The Natchez Trace Parkway is a 444-mile recreational road and scenic drive through three states. It roughly follows the “Old Natchez Trace” a historic travel corridor used by American Indians, “Kaintucks,” European settlers, slave traders, soldiers, and future presidents.

The Devil’s Punchbowl is remembered as post American atrocity in Black history which took place in Natchez, (Adams County) Mississippi. 

After the American Civil War, a massive exodus of former slaves from Southern plantations trekked northwards to freedom. The town of Natchez quickly went from a population of 10,000 to near 100,000 people. In order to deal with the population influx of recent freedmen (formerly enslaved persons who have been released from slavery), a concentration camp was established by Union soldiers to essentially eradicate the slaves.  Don Estes, former director of the Natchez City Cemetery, said. “So, they decided to build an encampment for ’em at Devil’s Punchbowl which they walled off and wouldn’t let ’em out,”

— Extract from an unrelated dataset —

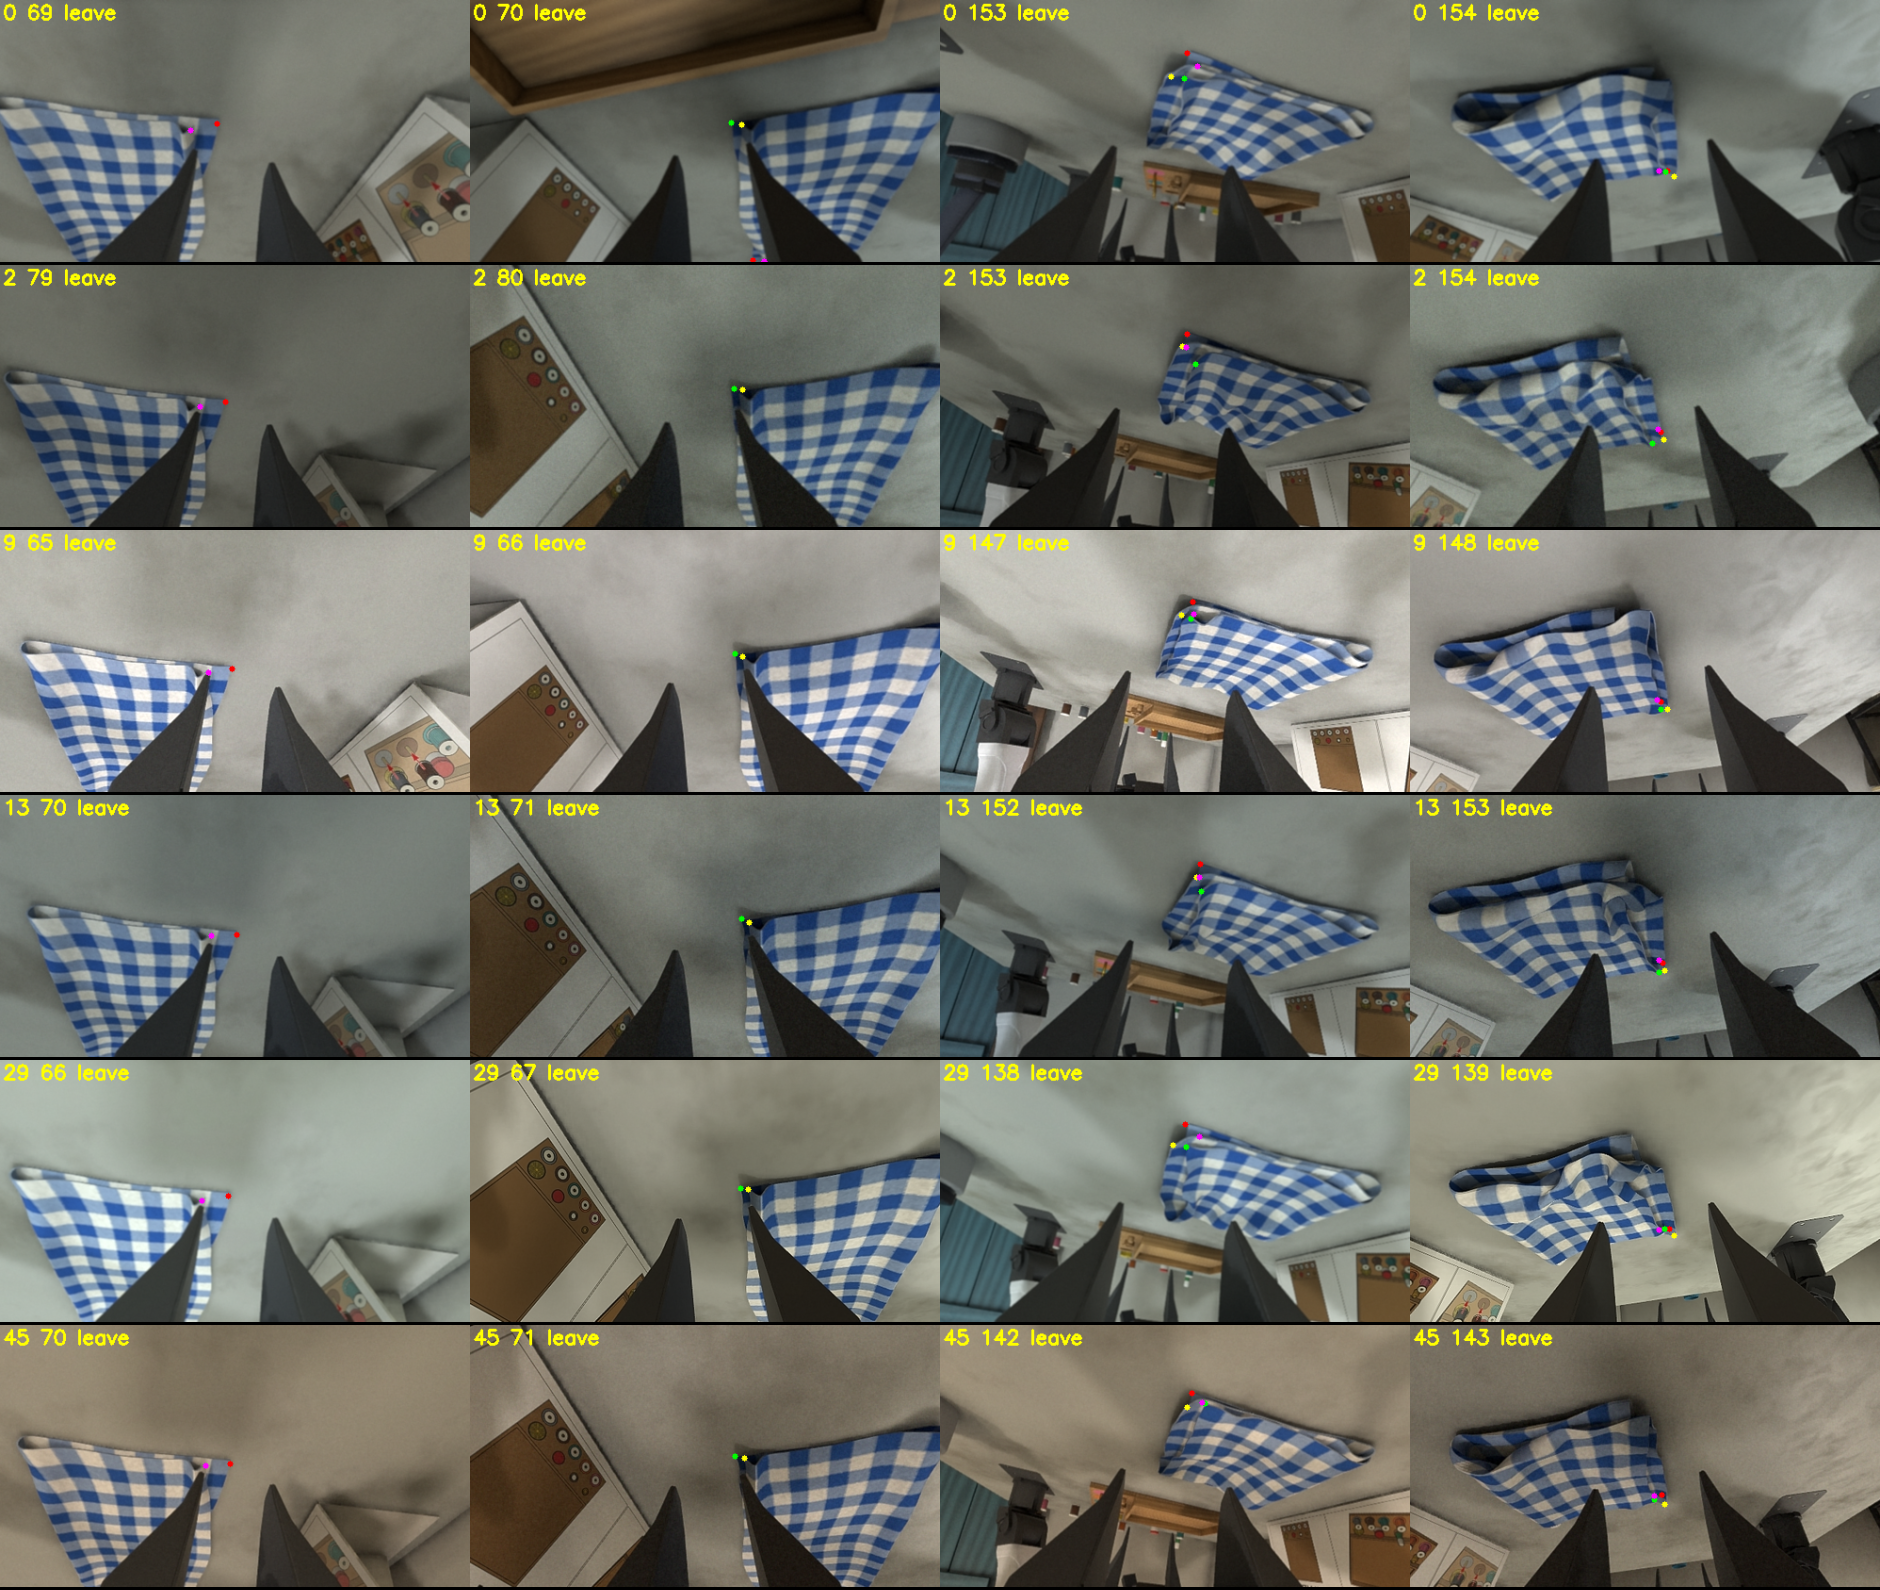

The camp was called the Devil’s Punchbowl because of the way the area is shaped. The camp was located at the bottom of a cavernous pit with trees located on the bluffs above.  The women and children were locked behind the concrete walls of the camp and left to die from starvation. Many also died from the smallpox disease. In total, over 20,000 freed slaves were killed in one year, inside of this American concentration camp. However this number is contested.

Devils Punchbowl
Devils Punchbowl study area
Devil's Punchbowl by Greg Iles

Researcher Paula Westbrook adds that “The union army did not allow them to remove the bodies from the camp. They just gave ’em shovels and said bury ’em where they drop.”   Today the bluffs are known for the wild peach grooves, but the locals will not eat any of the fruit because some are aware of what has fertilized the trees. Also reported as “An American Concentration Camp so horrific it was erased from history.

The Jackson Free Press profiled Paula Westbrook. It said that she coordinates the Southern Paranormal and Anomaly Research Society, a society for ghost hunters. She supports herself through her Ghost Hunting Academy and her work at K-Mart.

The book quotes a poem with a line “For whose story was never told”  by William Edward Burghardt Du Bois. He was an American sociologist, historian and a Pan-Africanist civil rights activist. He became the first African American to earn a doctorate and was one of the founders of the (NAACO) National Association for the Advancement of Coloured People.